I don't need to go into any great detail about why this kind of argument is flawed. Essentially, it’s just a big straw man. Taking millennia of philosophical development about what divinity’s nature could be, and casting it as a childish failure of people still dazzled by an adult-targeted version of the “Where’s the Ball?” game for infants.

I don't think I’ve ever been able to accept that massive reduction of intellectual history. To say that there were no valuable ideas or concepts in all this philosophy? To accuse them of stupidity? 

No. Anyone with respect for philosophical history at all must accept the legitimacy of thought and writing about the nature of God and the divine more broadly.

Yet I am an atheist. I was raised an atheist, and that’s always been my default way of thinking about divinity. Even though I believe in divinity and have embraced a relationship with Judaism as part of my family and identity. As an atheist, wouldn’t that seem incompatible.

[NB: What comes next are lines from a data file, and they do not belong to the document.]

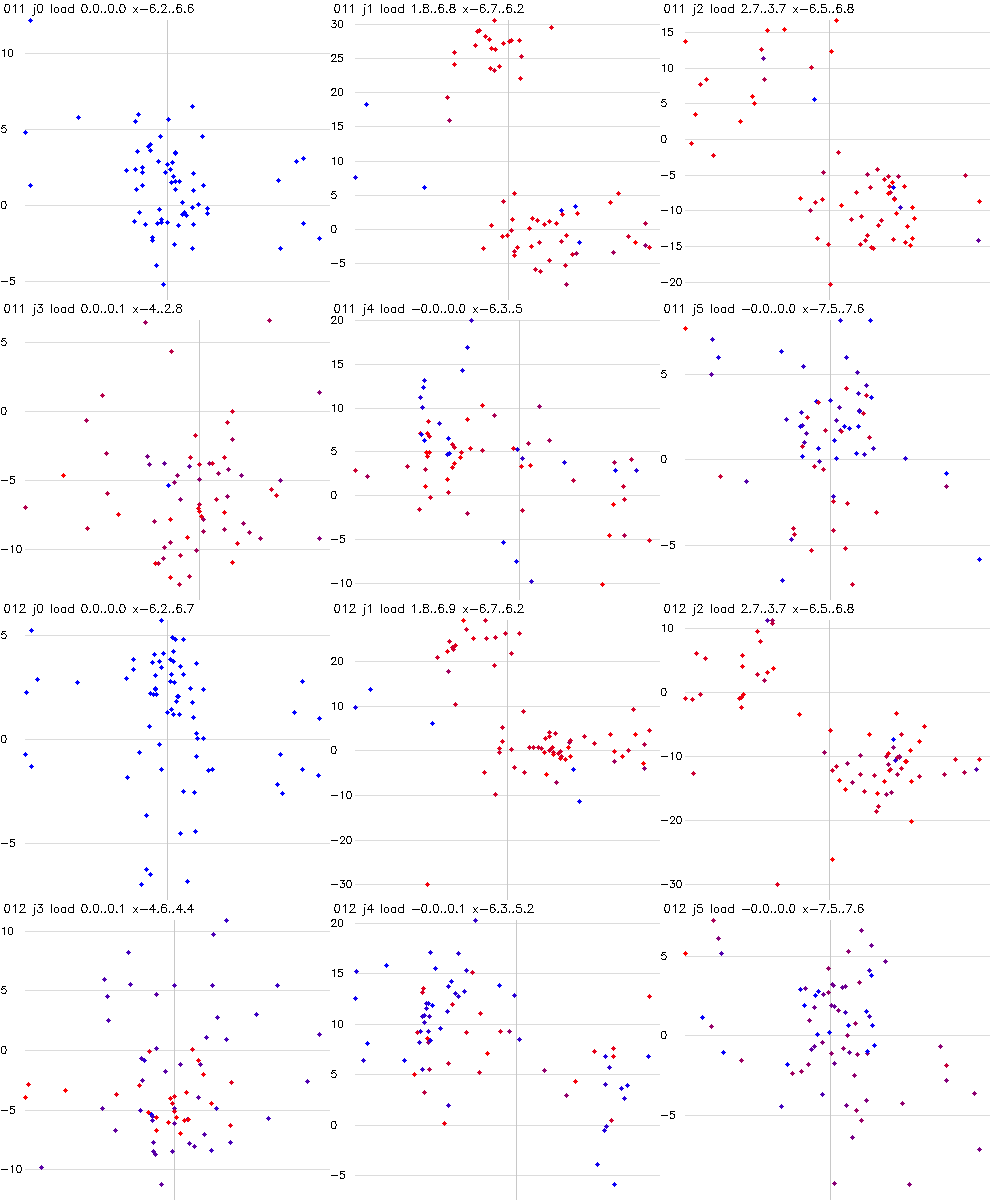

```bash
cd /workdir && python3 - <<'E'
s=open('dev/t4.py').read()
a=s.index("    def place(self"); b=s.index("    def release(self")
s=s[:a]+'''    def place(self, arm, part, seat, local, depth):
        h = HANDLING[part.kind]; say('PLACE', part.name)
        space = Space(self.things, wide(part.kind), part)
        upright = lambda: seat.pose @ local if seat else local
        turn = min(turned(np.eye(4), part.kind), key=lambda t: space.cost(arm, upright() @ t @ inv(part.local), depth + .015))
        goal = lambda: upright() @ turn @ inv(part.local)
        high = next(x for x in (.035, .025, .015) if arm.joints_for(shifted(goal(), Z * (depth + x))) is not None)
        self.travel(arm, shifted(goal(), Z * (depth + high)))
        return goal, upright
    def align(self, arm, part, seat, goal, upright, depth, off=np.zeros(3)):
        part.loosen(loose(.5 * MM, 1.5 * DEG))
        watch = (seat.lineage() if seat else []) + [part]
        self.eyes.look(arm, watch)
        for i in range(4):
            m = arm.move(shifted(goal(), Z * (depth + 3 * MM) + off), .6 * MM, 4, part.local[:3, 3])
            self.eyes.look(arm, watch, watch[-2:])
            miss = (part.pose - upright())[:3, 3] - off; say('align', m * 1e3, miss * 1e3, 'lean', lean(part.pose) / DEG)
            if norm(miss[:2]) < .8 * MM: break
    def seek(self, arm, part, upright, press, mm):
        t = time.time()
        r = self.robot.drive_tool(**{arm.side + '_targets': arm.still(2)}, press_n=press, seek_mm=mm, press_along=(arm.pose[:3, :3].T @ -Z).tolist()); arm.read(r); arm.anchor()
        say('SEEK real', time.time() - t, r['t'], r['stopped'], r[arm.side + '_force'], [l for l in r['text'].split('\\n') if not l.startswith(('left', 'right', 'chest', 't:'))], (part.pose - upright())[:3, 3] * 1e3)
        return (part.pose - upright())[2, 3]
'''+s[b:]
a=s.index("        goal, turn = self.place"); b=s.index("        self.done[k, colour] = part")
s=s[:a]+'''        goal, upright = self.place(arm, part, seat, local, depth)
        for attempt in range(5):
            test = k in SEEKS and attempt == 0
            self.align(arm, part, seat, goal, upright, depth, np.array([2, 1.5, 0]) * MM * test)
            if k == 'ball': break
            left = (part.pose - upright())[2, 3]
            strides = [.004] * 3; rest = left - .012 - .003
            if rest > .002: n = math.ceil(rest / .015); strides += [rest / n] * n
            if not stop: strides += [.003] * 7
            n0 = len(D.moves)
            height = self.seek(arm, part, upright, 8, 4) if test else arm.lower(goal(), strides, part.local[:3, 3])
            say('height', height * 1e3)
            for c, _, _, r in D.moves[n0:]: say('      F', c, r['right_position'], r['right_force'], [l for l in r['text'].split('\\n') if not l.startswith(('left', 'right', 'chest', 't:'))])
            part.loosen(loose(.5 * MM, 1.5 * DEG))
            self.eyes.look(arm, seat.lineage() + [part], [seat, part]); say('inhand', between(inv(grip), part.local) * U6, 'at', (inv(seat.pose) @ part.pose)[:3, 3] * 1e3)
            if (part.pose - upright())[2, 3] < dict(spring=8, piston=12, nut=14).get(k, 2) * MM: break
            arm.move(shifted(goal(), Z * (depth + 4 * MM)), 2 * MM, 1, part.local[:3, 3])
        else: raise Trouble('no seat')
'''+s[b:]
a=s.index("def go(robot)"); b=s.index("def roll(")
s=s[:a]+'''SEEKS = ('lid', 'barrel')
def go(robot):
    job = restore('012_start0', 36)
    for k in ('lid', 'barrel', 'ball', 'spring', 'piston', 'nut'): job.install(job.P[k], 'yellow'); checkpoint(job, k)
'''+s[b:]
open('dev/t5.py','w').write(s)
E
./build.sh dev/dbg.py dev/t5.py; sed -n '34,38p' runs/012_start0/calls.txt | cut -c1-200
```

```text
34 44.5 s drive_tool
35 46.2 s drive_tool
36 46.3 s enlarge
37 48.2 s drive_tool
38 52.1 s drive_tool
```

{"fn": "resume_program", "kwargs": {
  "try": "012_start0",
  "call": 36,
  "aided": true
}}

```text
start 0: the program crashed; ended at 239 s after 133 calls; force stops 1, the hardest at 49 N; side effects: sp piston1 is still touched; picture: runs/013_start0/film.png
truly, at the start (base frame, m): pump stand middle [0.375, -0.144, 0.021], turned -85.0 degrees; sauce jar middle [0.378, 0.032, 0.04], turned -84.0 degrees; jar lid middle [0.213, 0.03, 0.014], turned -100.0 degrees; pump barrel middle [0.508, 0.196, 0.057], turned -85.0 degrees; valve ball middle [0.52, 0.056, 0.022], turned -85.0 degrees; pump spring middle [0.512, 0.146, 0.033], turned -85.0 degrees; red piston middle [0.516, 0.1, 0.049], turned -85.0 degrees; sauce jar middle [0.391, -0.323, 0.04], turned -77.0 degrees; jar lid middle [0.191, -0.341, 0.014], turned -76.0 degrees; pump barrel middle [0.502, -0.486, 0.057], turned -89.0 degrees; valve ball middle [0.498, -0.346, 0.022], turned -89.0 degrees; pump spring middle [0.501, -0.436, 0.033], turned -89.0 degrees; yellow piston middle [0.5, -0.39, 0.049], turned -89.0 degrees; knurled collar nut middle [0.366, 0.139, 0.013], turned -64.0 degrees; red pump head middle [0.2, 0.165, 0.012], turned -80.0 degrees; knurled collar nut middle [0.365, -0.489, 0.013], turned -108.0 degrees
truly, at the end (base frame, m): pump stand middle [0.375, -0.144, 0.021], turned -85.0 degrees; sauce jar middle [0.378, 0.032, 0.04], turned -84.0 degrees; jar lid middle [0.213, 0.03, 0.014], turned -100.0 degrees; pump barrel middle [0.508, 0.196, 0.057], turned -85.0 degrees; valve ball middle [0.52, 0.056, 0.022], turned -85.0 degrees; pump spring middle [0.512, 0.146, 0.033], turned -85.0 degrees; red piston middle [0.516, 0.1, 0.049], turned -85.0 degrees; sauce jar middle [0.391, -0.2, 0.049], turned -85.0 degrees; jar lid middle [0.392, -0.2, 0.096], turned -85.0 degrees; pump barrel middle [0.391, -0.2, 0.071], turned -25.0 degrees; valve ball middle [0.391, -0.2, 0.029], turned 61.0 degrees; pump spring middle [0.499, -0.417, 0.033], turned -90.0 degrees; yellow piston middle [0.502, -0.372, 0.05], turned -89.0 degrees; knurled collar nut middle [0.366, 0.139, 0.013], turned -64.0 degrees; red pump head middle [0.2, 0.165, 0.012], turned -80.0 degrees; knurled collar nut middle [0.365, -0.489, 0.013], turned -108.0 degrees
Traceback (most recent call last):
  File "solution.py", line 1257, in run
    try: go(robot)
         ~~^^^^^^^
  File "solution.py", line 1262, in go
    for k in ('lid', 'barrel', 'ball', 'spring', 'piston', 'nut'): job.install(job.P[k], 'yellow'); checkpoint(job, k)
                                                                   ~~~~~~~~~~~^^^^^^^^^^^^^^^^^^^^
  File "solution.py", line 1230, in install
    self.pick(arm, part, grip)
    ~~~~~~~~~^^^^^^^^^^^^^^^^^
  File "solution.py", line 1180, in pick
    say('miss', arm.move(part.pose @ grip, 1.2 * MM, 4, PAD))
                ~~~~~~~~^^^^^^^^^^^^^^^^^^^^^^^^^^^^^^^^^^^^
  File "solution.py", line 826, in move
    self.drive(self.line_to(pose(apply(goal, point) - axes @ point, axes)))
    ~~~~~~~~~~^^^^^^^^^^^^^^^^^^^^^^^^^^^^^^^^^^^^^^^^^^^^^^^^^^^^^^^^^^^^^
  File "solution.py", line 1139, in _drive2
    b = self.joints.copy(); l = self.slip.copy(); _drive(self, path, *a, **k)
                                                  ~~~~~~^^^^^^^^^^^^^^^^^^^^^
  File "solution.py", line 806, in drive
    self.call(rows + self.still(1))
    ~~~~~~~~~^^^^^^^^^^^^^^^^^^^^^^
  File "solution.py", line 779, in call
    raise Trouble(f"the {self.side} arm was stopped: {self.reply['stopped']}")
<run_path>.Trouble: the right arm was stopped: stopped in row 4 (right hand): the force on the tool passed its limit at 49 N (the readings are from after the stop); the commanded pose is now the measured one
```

You might think that no matter what reason I’ll give in the last few paragraphs of this post, I’m an idiot for saying so. That’s frankly your problem. 

He's just a very angry man.
It lies in this key idea that Sandifer dug out of Mencius Moldbug – that Richard Dawkins isn't just a straight-up atheist. He’s an Anglican-Calvinist atheist.

In other words, the self-declared neoreactionary spotted a fellow traveller. He correctly pegged Dawkins’ own beliefs about the nature of the divine as a product of reaction. Angrily turning against the Anglican and Calvinist traditions and beliefs in which he was raised.

This is why Dawkins’ period of peak cultural influence found his religious attitudes so aggressive, oversimplifying, shrill, and dismissive. They weren’t attitudes of a positive, productive identity – they were reactions, pure negations of beliefs.

Because I was raised atheist, my atheism has never needed that aggression. Or that strident refusal to bend, to make what would even risk appearing to anyone else as a compromise.

It’s not an issue for me to say that the material world itself has some divinity, some majesty to it. It’s not an issue for me to say that divinity can arise from profane sources. Like – in the Jewish philosophical tradition – the divine manifesting in ethical principles and good actions themselves. 

A reactionary’s God is the authority figure that sits above us all, judging, punishing, and commanding us. An atheist’s God can be the divinity that arises when people are kind to each other, in each act that treats each other with dignity. That God is no authority, but the grace that emerges from our own nature and the world.